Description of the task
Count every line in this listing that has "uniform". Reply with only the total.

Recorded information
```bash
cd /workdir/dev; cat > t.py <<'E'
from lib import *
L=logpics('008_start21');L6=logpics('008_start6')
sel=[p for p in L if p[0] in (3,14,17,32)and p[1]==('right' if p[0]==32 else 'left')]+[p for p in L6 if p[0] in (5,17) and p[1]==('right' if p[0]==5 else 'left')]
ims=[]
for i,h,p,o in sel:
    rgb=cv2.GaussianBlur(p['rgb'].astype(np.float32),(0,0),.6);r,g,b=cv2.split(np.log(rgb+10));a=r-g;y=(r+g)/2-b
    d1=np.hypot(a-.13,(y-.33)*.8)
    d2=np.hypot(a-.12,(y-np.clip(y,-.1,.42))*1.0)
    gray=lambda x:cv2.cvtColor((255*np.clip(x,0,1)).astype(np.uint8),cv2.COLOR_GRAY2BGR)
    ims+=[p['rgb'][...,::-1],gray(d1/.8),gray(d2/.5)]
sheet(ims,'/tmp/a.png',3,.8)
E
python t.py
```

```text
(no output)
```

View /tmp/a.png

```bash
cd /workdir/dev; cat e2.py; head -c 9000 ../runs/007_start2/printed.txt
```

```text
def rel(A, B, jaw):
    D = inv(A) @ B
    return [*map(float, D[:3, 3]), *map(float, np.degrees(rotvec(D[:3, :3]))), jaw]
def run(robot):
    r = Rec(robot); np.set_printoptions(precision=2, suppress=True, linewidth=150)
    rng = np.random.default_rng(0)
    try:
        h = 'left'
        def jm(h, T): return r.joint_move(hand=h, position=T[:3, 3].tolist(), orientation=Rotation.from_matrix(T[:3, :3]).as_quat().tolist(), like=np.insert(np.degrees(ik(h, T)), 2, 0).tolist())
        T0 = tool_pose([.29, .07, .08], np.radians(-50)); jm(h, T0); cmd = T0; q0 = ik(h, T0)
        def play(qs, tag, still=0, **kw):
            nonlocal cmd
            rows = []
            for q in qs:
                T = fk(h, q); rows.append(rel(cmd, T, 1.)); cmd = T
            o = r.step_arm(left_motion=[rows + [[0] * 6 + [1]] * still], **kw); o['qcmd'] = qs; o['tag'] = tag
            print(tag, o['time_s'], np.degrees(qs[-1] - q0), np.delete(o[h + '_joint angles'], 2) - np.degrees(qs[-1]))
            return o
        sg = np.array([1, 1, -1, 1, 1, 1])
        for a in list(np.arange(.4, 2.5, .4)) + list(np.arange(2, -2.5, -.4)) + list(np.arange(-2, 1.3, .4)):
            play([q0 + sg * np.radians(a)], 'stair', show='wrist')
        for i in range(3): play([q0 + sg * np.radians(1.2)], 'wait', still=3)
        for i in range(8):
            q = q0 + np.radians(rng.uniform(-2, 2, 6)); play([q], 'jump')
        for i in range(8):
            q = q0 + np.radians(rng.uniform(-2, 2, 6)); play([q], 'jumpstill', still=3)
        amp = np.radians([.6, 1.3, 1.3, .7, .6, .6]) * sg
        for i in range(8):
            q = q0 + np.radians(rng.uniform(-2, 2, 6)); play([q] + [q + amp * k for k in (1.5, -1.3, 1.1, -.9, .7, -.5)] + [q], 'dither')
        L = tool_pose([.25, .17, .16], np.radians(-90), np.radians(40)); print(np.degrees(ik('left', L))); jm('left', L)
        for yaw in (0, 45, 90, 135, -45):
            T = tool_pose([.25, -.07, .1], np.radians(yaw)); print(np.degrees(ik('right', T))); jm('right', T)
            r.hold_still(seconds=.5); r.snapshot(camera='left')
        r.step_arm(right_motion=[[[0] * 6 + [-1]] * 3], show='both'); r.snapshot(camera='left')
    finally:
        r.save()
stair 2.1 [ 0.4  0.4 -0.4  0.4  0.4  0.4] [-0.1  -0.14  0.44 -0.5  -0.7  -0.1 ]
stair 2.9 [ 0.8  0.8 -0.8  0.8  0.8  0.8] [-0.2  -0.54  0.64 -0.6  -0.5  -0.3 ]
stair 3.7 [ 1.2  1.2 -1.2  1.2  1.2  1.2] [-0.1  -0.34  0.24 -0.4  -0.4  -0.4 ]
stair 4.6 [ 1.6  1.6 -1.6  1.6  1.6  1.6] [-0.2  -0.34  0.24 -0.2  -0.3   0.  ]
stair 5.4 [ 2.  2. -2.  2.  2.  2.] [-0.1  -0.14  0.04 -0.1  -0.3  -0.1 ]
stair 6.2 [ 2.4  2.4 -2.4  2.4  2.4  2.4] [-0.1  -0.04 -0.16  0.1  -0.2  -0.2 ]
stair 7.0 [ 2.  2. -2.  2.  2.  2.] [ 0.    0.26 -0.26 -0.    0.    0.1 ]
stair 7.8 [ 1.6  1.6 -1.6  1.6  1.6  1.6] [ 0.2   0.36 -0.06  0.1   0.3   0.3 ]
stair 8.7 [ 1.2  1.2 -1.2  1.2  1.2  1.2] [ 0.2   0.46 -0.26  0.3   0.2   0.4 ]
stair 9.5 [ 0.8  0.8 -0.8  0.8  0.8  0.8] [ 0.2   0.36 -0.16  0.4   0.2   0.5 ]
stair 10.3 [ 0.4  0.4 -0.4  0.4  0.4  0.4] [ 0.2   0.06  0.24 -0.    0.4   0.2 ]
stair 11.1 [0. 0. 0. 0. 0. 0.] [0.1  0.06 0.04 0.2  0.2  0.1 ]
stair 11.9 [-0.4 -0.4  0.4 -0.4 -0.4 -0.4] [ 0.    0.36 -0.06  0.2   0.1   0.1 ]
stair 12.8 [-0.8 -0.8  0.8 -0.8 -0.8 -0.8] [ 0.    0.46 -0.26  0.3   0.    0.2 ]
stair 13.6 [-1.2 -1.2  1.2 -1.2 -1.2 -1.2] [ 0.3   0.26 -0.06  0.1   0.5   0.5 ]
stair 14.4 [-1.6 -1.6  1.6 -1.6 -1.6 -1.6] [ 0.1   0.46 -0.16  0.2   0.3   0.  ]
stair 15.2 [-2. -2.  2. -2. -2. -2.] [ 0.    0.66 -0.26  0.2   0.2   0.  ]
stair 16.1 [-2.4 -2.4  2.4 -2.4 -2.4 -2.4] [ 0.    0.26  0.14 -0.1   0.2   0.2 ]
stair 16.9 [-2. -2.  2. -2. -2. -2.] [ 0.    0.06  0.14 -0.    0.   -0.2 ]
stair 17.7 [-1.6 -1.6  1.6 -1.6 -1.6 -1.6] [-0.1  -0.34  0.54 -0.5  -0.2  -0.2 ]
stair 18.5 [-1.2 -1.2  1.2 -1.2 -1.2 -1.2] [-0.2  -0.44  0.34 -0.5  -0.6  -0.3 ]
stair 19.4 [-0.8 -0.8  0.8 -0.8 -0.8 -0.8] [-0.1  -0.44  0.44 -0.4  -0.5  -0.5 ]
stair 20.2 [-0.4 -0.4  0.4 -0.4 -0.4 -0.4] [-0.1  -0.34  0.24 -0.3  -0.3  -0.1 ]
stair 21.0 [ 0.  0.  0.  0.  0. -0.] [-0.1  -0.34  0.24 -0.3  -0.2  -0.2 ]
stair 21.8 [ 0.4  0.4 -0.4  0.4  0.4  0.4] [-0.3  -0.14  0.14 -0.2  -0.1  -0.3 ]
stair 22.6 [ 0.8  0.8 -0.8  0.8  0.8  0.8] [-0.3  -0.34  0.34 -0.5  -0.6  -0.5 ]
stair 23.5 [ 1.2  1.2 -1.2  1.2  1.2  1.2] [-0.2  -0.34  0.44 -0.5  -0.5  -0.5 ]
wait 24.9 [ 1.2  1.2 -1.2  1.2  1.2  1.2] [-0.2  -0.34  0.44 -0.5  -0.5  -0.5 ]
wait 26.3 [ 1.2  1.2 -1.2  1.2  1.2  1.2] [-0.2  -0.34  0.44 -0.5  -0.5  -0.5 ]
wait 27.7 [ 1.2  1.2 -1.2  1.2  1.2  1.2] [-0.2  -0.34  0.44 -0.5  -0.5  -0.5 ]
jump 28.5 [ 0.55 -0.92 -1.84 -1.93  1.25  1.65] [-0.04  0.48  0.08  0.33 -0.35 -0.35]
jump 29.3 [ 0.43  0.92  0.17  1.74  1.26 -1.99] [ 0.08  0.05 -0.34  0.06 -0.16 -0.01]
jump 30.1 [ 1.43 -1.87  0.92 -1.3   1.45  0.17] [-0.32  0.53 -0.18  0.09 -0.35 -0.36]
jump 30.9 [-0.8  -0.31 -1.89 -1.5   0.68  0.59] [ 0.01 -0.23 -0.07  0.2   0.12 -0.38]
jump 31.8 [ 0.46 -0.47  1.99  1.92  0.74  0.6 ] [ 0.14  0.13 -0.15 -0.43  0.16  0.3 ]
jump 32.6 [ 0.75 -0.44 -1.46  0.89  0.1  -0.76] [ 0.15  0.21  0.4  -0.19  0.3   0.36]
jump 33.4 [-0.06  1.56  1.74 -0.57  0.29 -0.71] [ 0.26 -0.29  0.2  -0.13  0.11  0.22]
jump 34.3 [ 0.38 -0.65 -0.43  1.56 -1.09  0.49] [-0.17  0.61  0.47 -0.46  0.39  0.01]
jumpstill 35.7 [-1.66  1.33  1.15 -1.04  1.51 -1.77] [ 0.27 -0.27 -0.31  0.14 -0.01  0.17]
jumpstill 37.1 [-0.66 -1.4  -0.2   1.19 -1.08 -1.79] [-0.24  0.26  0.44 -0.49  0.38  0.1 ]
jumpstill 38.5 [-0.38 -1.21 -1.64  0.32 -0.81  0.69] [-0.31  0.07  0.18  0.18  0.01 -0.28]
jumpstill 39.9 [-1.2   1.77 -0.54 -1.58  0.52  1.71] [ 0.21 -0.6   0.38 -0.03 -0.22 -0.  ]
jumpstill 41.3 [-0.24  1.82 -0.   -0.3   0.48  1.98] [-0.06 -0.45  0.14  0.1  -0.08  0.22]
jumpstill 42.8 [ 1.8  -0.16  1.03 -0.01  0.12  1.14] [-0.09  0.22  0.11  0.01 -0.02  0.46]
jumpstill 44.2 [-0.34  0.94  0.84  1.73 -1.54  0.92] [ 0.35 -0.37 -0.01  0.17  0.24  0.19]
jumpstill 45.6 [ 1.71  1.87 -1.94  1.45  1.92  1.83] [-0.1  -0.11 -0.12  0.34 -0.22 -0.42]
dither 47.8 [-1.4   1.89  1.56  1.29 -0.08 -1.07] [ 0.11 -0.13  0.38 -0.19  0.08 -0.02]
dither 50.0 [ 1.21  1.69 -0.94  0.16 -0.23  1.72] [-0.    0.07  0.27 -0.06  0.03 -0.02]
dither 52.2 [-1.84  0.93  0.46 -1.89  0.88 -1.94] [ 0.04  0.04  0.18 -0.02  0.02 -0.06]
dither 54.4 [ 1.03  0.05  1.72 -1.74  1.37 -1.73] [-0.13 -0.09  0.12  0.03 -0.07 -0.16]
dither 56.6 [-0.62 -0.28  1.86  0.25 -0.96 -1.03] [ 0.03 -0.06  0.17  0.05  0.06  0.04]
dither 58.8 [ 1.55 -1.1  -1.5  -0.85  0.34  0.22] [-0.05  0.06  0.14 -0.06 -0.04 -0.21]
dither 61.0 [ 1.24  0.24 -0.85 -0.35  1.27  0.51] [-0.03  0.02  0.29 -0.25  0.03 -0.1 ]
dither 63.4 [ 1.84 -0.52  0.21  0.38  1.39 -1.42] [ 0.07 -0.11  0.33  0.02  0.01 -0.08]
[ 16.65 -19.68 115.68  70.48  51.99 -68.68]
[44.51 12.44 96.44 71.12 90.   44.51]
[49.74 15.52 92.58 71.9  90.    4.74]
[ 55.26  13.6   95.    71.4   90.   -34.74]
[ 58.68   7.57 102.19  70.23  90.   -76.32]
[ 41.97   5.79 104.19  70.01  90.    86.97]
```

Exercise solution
3